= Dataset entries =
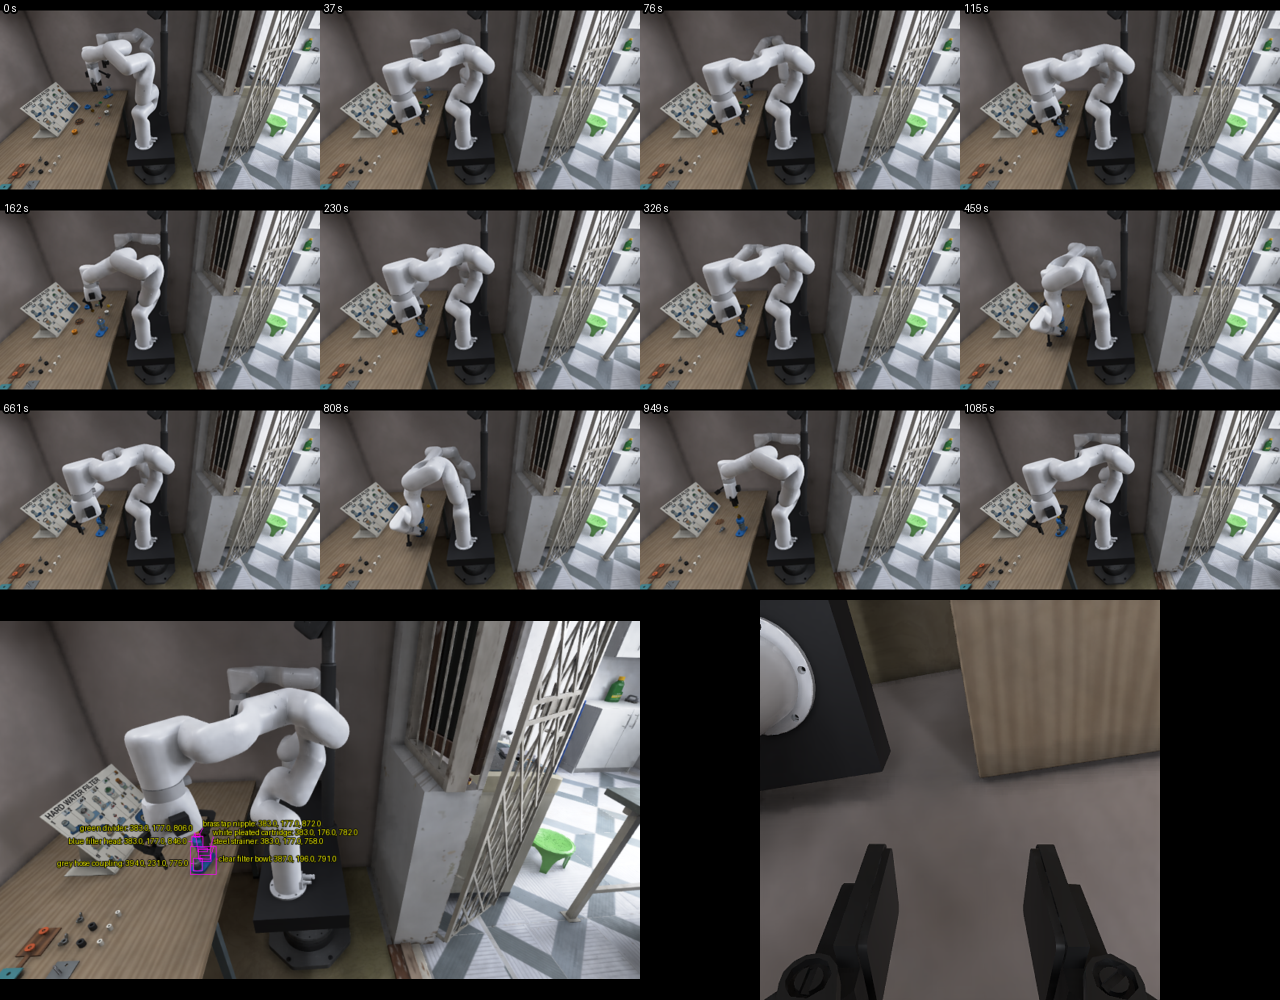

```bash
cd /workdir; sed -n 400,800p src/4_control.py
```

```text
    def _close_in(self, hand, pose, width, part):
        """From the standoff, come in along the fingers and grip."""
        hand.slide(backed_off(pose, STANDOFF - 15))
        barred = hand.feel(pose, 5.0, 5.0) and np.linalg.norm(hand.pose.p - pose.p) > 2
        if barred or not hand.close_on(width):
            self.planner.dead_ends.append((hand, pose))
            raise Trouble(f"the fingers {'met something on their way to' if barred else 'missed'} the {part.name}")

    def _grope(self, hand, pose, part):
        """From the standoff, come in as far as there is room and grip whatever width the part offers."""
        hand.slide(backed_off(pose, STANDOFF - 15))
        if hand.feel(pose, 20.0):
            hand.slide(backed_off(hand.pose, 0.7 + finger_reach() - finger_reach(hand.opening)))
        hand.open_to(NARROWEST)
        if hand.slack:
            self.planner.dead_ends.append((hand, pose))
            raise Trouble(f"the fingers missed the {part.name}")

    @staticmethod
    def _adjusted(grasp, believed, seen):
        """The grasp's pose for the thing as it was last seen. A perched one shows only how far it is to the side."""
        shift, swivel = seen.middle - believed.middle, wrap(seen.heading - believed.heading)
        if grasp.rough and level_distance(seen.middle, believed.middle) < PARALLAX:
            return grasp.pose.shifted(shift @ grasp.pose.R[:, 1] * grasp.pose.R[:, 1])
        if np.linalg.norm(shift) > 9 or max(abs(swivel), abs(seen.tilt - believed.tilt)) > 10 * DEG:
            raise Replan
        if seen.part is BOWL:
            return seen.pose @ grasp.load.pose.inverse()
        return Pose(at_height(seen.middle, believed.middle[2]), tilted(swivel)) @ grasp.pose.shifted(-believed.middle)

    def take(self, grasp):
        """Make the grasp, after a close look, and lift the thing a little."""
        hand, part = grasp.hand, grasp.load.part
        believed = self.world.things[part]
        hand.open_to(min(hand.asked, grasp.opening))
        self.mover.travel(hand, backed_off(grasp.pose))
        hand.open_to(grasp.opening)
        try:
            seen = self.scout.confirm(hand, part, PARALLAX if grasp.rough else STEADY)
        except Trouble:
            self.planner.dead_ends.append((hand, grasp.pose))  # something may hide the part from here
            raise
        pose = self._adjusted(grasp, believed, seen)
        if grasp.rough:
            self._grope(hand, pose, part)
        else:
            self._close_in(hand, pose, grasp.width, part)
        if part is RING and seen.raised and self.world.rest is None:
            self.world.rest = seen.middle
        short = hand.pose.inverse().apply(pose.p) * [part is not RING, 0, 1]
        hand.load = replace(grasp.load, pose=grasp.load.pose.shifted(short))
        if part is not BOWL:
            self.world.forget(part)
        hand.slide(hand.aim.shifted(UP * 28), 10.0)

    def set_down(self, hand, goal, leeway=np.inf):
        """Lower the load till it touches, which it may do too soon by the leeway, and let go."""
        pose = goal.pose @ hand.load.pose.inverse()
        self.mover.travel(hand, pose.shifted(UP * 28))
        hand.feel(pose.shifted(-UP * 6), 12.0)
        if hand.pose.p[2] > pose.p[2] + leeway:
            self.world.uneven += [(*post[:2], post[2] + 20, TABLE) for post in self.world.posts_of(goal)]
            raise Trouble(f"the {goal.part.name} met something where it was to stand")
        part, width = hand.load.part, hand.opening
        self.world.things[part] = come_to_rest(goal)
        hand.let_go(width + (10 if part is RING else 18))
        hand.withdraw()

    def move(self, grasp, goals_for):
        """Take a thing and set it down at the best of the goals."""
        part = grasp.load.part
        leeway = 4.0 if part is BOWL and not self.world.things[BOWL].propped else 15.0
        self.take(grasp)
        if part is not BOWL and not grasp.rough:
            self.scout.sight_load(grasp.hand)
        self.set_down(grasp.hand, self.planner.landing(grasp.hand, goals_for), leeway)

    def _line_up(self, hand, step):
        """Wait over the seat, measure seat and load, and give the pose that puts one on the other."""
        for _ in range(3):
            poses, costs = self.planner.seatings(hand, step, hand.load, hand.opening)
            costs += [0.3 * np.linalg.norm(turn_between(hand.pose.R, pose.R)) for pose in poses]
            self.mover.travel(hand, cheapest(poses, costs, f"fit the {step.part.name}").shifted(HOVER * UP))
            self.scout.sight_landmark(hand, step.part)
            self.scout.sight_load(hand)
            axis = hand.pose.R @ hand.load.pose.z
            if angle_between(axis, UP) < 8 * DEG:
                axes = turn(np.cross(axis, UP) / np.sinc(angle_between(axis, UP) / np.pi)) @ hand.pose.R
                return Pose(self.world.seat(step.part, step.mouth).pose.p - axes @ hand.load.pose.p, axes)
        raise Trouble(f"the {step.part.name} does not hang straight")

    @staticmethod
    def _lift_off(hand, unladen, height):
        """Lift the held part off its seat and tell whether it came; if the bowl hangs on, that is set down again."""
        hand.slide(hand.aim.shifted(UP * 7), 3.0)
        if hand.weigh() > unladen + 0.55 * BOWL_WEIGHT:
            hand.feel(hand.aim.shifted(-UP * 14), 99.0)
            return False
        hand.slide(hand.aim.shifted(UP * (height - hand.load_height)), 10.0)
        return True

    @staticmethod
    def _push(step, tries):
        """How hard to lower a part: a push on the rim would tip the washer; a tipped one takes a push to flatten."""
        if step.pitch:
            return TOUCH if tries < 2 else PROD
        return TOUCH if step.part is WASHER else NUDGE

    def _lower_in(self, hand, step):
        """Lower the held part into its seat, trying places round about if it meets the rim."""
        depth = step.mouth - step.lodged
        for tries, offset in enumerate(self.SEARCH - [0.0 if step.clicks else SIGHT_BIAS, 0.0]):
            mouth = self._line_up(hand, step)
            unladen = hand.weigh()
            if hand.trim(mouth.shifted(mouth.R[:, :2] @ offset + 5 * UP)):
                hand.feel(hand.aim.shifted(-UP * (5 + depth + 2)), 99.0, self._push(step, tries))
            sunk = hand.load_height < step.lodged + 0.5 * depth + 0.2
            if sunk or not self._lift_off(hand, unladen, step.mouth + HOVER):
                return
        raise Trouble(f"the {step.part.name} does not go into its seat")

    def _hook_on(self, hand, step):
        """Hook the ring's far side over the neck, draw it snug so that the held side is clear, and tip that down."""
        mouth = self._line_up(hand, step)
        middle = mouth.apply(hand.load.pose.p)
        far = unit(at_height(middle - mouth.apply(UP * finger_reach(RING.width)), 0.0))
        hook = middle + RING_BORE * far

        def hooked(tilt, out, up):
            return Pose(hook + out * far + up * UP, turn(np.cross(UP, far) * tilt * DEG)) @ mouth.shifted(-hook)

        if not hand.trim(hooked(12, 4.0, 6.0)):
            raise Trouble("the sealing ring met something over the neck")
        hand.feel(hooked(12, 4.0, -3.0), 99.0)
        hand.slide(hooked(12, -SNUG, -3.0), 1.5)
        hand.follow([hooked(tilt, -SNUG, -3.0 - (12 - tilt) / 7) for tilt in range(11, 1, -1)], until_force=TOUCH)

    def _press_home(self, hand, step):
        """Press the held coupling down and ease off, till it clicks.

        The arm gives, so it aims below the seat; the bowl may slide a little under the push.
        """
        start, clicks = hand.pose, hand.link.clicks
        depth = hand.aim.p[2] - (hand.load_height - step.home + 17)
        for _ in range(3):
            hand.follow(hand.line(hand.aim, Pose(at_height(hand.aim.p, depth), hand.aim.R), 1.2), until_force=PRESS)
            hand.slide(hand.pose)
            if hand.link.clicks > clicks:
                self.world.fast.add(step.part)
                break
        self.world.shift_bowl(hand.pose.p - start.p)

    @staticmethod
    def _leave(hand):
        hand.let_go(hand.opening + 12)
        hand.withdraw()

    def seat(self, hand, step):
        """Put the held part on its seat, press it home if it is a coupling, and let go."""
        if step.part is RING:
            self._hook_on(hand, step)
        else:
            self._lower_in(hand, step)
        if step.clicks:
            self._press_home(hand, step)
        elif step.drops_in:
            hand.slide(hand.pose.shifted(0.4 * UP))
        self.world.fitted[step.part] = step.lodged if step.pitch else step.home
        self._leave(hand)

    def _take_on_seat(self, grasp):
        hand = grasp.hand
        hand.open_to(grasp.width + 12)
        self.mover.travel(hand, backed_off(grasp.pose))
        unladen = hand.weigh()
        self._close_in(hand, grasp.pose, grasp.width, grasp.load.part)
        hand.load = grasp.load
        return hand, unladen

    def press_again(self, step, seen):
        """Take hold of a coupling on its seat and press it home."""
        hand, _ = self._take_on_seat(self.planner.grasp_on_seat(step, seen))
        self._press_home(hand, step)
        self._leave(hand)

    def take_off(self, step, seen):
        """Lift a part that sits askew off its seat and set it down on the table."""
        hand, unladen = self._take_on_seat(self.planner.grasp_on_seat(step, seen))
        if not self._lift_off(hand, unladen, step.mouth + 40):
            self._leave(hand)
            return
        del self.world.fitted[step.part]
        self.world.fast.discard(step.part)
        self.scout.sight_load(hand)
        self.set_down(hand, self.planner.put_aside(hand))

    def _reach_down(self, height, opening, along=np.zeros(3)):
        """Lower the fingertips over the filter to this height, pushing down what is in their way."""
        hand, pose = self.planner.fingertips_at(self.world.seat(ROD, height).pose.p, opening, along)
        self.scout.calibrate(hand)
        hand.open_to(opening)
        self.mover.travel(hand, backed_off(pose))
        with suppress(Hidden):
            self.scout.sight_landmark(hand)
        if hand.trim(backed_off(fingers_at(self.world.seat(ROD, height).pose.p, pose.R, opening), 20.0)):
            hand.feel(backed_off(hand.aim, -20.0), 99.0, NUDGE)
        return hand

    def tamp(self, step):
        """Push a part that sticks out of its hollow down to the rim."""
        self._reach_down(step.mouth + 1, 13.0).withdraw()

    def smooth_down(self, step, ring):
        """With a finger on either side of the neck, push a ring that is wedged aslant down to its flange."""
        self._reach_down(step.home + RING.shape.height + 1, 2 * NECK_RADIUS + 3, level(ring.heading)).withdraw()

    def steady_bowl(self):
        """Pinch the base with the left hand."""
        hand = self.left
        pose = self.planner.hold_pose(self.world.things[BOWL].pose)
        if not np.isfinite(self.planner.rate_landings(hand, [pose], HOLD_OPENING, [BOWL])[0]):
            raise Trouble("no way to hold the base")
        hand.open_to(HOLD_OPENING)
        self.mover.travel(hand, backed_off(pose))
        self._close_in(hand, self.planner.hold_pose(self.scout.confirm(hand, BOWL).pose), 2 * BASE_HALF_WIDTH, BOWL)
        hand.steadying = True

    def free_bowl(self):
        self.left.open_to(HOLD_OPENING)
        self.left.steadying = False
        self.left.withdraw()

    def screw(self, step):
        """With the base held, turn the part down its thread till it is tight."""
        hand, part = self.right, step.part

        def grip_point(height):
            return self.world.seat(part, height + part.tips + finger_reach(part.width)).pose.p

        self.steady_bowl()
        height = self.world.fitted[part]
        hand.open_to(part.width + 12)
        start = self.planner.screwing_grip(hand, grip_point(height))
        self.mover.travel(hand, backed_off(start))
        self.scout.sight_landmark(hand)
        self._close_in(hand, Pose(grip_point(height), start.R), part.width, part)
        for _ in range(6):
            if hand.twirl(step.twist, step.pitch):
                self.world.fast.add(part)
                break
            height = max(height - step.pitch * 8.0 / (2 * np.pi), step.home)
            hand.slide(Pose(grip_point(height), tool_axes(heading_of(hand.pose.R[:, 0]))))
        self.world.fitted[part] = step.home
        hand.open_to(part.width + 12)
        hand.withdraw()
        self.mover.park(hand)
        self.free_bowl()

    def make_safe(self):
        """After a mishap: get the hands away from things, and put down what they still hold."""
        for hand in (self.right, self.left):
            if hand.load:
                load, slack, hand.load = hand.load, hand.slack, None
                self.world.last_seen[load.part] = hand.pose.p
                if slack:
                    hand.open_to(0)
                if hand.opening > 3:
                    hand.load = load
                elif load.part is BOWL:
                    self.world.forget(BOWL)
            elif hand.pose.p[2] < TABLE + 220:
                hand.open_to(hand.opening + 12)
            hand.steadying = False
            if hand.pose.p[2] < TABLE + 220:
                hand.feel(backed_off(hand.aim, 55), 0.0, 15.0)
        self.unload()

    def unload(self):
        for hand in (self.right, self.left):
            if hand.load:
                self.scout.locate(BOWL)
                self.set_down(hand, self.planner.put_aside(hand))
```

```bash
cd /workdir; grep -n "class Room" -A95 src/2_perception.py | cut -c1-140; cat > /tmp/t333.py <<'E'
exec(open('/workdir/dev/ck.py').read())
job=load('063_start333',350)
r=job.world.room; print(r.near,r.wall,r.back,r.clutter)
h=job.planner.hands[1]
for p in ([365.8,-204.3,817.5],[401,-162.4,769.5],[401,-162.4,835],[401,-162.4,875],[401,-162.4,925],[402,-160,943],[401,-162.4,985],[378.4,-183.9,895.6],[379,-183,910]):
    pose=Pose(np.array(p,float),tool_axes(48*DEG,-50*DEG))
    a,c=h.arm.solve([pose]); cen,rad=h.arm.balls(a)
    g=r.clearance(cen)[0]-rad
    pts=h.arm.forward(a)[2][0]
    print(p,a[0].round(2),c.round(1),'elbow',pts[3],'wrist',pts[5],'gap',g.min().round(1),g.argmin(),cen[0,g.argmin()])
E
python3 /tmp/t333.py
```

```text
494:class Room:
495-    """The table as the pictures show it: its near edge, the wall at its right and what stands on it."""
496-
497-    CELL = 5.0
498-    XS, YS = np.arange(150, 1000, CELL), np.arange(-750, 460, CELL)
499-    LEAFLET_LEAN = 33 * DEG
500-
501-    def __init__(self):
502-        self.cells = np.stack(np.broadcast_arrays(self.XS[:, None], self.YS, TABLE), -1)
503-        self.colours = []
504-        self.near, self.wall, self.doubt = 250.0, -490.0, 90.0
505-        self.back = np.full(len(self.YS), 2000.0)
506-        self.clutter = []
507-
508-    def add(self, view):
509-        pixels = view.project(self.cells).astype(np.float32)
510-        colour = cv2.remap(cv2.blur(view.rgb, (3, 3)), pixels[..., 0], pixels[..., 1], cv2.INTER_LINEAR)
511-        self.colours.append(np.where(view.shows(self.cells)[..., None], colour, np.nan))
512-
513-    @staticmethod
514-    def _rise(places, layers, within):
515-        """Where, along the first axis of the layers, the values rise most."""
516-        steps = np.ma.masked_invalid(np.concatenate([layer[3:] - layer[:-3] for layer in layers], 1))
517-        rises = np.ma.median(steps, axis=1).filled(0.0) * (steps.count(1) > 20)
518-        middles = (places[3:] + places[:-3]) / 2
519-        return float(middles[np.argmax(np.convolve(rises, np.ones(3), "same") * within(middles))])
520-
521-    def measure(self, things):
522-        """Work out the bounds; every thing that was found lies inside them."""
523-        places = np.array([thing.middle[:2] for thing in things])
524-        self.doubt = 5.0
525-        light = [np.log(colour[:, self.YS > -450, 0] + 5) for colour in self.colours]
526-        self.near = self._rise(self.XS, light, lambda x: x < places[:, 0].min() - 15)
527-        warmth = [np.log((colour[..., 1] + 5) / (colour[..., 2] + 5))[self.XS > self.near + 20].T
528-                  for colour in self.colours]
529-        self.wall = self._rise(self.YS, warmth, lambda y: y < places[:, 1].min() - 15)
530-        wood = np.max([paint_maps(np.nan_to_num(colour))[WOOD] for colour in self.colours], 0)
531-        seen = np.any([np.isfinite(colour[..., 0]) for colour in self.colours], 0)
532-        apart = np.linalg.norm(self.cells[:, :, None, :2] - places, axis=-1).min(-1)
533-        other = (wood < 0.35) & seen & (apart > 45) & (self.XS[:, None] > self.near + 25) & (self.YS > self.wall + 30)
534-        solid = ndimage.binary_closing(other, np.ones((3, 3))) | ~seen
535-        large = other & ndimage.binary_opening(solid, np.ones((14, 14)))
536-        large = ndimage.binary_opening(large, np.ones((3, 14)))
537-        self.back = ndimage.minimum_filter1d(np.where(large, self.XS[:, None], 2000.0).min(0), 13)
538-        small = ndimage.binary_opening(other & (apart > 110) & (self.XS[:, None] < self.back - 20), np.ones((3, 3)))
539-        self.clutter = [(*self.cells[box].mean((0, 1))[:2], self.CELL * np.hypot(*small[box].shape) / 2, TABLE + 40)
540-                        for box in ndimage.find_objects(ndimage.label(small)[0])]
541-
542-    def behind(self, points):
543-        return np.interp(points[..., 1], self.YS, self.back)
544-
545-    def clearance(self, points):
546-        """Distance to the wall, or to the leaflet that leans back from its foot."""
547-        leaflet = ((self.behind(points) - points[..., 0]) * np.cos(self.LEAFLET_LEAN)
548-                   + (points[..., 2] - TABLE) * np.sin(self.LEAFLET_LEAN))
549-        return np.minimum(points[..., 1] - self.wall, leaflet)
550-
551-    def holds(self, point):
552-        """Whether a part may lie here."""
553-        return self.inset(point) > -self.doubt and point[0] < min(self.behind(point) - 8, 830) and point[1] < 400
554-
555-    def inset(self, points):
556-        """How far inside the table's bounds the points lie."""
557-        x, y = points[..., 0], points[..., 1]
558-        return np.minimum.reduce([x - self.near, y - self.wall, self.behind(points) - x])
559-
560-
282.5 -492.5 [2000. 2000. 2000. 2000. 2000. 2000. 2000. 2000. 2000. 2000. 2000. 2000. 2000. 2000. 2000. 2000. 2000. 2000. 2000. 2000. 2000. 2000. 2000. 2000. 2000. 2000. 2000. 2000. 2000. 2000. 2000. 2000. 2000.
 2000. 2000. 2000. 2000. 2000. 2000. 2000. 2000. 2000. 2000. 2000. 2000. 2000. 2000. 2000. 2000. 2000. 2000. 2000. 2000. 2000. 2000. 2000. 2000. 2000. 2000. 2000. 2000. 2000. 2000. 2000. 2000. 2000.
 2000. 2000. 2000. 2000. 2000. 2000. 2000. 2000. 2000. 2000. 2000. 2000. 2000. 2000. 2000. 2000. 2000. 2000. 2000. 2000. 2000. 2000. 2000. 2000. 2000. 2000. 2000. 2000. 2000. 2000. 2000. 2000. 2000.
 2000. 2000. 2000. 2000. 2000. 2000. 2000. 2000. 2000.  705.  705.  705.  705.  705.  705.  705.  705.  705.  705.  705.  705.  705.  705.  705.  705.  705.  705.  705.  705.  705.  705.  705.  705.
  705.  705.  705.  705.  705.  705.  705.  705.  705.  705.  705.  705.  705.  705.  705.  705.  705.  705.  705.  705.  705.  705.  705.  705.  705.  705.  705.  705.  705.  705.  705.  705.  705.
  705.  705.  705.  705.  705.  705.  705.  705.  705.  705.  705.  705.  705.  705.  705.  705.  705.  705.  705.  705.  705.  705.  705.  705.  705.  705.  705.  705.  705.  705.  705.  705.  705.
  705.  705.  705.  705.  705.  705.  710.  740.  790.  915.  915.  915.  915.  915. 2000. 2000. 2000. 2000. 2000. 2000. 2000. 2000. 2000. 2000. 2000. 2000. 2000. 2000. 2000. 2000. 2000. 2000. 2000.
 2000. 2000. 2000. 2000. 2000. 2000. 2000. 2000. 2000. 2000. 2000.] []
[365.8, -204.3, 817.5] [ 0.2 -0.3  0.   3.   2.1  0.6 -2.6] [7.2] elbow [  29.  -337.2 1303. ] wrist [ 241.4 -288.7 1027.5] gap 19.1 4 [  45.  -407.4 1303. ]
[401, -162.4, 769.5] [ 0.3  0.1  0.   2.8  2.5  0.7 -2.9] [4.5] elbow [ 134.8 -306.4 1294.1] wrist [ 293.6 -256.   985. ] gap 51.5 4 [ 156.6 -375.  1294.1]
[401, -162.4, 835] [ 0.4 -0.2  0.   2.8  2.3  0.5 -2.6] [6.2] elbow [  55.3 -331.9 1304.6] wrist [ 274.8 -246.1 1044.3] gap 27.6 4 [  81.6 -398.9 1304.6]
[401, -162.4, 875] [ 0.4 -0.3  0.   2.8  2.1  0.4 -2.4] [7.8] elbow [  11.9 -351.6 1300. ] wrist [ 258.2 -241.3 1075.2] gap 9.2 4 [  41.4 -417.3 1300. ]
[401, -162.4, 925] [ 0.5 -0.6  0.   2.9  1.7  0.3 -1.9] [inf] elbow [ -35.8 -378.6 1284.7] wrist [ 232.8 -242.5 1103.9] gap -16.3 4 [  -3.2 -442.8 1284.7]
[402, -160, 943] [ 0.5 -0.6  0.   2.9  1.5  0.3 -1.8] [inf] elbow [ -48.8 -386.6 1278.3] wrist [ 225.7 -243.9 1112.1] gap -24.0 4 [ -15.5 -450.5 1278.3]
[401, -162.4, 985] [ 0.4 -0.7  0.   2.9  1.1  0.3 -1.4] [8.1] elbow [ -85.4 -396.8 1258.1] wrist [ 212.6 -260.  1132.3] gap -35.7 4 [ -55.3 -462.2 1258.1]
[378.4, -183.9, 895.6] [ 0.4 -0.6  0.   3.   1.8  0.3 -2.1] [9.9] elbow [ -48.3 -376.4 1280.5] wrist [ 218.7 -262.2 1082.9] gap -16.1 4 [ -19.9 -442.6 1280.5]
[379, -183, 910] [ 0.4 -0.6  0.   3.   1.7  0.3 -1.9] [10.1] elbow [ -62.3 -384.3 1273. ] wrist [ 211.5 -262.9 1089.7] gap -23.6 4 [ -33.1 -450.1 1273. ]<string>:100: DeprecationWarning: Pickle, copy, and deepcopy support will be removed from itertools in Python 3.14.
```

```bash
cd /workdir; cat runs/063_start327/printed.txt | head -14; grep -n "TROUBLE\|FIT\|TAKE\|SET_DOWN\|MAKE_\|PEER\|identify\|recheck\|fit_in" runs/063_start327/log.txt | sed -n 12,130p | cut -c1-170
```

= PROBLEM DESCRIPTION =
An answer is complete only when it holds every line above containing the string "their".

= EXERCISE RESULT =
            raise Trouble(f"the fingers {'met something on their way to' if barred else 'missed'} the {part.name}")
        """Lower the fingertips over the filter to this height, pushing down what is in their way."""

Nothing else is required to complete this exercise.